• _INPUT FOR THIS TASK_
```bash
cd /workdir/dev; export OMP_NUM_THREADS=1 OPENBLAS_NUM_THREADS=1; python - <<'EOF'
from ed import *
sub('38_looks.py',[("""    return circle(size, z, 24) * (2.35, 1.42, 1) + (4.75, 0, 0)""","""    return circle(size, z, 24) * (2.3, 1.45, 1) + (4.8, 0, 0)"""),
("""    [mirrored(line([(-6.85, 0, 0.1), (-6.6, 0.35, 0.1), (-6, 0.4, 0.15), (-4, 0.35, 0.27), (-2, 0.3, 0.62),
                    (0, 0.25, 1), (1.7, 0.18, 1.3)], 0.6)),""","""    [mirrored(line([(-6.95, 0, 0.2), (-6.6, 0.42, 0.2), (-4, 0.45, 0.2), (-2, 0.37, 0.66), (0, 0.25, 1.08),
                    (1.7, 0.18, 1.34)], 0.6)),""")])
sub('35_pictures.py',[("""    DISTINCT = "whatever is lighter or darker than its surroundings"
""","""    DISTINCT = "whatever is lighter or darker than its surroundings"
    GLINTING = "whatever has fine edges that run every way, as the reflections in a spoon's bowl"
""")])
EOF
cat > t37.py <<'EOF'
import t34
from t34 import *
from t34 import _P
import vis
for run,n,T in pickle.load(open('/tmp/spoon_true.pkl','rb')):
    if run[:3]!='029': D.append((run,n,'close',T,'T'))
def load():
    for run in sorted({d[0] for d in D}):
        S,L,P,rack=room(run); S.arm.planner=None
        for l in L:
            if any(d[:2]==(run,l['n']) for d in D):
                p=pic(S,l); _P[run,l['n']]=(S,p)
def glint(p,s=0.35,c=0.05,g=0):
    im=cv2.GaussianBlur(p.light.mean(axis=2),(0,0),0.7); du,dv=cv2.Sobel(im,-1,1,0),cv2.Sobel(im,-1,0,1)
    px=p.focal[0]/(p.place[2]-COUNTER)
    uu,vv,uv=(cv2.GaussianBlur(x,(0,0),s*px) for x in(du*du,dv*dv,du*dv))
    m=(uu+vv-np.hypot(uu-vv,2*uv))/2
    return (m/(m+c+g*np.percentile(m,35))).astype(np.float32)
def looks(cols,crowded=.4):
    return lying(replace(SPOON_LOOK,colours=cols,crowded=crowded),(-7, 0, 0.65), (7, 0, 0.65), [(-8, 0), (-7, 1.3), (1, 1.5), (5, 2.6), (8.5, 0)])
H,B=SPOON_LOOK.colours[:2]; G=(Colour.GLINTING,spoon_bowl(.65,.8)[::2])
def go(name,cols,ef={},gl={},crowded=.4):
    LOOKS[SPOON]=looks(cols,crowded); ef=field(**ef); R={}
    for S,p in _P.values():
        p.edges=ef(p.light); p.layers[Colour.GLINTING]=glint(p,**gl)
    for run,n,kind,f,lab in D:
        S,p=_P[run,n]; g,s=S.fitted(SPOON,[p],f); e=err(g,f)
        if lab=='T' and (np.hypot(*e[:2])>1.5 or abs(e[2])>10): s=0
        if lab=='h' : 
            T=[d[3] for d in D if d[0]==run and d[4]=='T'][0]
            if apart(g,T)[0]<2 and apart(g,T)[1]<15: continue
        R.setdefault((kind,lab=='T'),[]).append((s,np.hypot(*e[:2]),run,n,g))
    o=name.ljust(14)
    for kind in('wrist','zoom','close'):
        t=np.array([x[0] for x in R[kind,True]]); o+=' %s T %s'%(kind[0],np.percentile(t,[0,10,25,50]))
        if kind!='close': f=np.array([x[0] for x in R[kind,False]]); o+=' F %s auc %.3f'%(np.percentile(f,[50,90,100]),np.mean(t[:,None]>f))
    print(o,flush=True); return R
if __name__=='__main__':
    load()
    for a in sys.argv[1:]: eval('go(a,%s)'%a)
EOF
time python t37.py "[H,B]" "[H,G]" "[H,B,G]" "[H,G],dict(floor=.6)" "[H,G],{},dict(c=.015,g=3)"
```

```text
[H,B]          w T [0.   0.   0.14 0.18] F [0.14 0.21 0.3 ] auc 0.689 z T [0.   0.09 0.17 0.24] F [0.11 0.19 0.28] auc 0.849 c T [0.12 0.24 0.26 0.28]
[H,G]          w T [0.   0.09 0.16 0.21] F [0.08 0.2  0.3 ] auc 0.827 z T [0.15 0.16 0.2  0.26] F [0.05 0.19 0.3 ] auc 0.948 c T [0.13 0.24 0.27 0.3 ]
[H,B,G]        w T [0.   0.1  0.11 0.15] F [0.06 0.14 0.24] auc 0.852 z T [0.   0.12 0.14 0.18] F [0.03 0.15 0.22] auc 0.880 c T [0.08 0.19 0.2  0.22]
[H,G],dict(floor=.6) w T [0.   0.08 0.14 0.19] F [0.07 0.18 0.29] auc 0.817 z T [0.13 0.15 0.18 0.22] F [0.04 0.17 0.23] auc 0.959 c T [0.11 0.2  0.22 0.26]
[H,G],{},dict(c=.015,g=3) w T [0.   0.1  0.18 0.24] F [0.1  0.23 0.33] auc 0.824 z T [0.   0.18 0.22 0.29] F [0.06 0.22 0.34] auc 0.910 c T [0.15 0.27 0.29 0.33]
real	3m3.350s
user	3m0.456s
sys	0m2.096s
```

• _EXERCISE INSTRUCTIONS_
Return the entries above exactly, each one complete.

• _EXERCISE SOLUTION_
```bash
cd /workdir/dev; export OMP_NUM_THREADS=1 OPENBLAS_NUM_THREADS=1; python - <<'EOF'
from ed import *
sub('38_looks.py',[("""    return circle(size, z, 24) * (2.35, 1.42, 1) + (4.75, 0, 0)""","""    return circle(size, z, 24) * (2.3, 1.45, 1) + (4.8, 0, 0)"""),
("""    [mirrored(line([(-6.85, 0, 0.1), (-6.6, 0.35, 0.1), (-6, 0.4, 0.15), (-4, 0.35, 0.27), (-2, 0.3, 0.62),
                    (0, 0.25, 1), (1.7, 0.18, 1.3)], 0.6)),""","""    [mirrored(line([(-6.95, 0, 0.2), (-6.6, 0.42, 0.2), (-4, 0.45, 0.2), (-2, 0.37, 0.66), (0, 0.25, 1.08),
                    (1.7, 0.18, 1.34)], 0.6)),""")])
sub('35_pictures.py',[("""    DISTINCT = "whatever is lighter or darker than its surroundings"
""","""    DISTINCT = "whatever is lighter or darker than its surroundings"
    GLINTING = "whatever has fine edges that run every way, as the reflections in a spoon's bowl"
""")])
EOF
cat > t37.py <<'EOF'
import t34
from t34 import *
from t34 import _P
import vis
for run,n,T in pickle.load(open('/tmp/spoon_true.pkl','rb')):
    if run[:3]!='029': D.append((run,n,'close',T,'T'))
def load():
    for run in sorted({d[0] for d in D}):
        S,L,P,rack=room(run); S.arm.planner=None
        for l in L:
            if any(d[:2]==(run,l['n']) for d in D):
                p=pic(S,l); _P[run,l['n']]=(S,p)
def glint(p,s=0.35,c=0.05,g=0):
    im=cv2.GaussianBlur(p.light.mean(axis=2),(0,0),0.7); du,dv=cv2.Sobel(im,-1,1,0),cv2.Sobel(im,-1,0,1)
    px=p.focal[0]/(p.place[2]-COUNTER)
    uu,vv,uv=(cv2.GaussianBlur(x,(0,0),s*px) for x in(du*du,dv*dv,du*dv))
    m=(uu+vv-np.hypot(uu-vv,2*uv))/2
    return (m/(m+c+g*np.percentile(m,35))).astype(np.float32)
def looks(cols,crowded=.4):
    return lying(replace(SPOON_LOOK,colours=cols,crowded=crowded),(-7, 0, 0.65), (7, 0, 0.65), [(-8, 0), (-7, 1.3), (1, 1.5), (5, 2.6), (8.5, 0)])
H,B=SPOON_LOOK.colours[:2]; G=(Colour.GLINTING,spoon_bowl(.65,.8)[::2])
def go(name,cols,ef={},gl={},crowded=.4):
    LOOKS[SPOON]=looks(cols,crowded); ef=field(**ef); R={}
    for S,p in _P.values():
        p.edges=ef(p.light); p.layers[Colour.GLINTING]=glint(p,**gl)
    for run,n,kind,f,lab in D:
        S,p=_P[run,n]; g,s=S.fitted(SPOON,[p],f); e=err(g,f)
        if lab=='T' and (np.hypot(*e[:2])>1.5 or abs(e[2])>10): s=0
        if lab=='h' : 
            T=[d[3] for d in D if d[0]==run and d[4]=='T'][0]
            if apart(g,T)[0]<2 and apart(g,T)[1]<15: continue
        R.setdefault((kind,lab=='T'),[]).append((s,np.hypot(*e[:2]),run,n,g))
    o=name.ljust(14)
    for kind in('wrist','zoom','close'):
        t=np.array([x[0] for x in R[kind,True]]); o+=' %s T %s'%(kind[0],np.percentile(t,[0,10,25,50]))
        if kind!='close': f=np.array([x[0] for x in R[kind,False]]); o+=' F %s auc %.3f'%(np.percentile(f,[50,90,100]),np.mean(t[:,None]>f))
    print(o,flush=True); return R
if __name__=='__main__':
    load()
    for a in sys.argv[1:]: eval('go(a,%s)'%a)
EOF
time python t37.py "[H,B]" "[H,G]" "[H,B,G]" "[H,G],dict(floor=.6)" "[H,G],{},dict(c=.015,g=3)"
```

```text
[H,B]          w T [0.   0.   0.14 0.18] F [0.14 0.21 0.3 ] auc 0.689 z T [0.   0.09 0.17 0.24] F [0.11 0.19 0.28] auc 0.849 c T [0.12 0.24 0.26 0.28]
[H,G]          w T [0.   0.09 0.16 0.21] F [0.08 0.2  0.3 ] auc 0.827 z T [0.15 0.16 0.2  0.26] F [0.05 0.19 0.3 ] auc 0.948 c T [0.13 0.24 0.27 0.3 ]
[H,B,G]        w T [0.   0.1  0.11 0.15] F [0.06 0.14 0.24] auc 0.852 z T [0.   0.12 0.14 0.18] F [0.03 0.15 0.22] auc 0.880 c T [0.08 0.19 0.2  0.22]
[H,G],dict(floor=.6) w T [0.   0.08 0.14 0.19] F [0.07 0.18 0.29] auc 0.817 z T [0.13 0.15 0.18 0.22] F [0.04 0.17 0.23] auc 0.959 c T [0.11 0.2  0.22 0.26]
[H,G],{},dict(c=.015,g=3) w T [0.   0.1  0.18 0.24] F [0.1  0.23 0.33] auc 0.824 z T [0.   0.18 0.22 0.29] F [0.06 0.22 0.34] auc 0.910 c T [0.15 0.27 0.29 0.33]
real	3m3.350s
user	3m0.456s
sys	0m2.096s
```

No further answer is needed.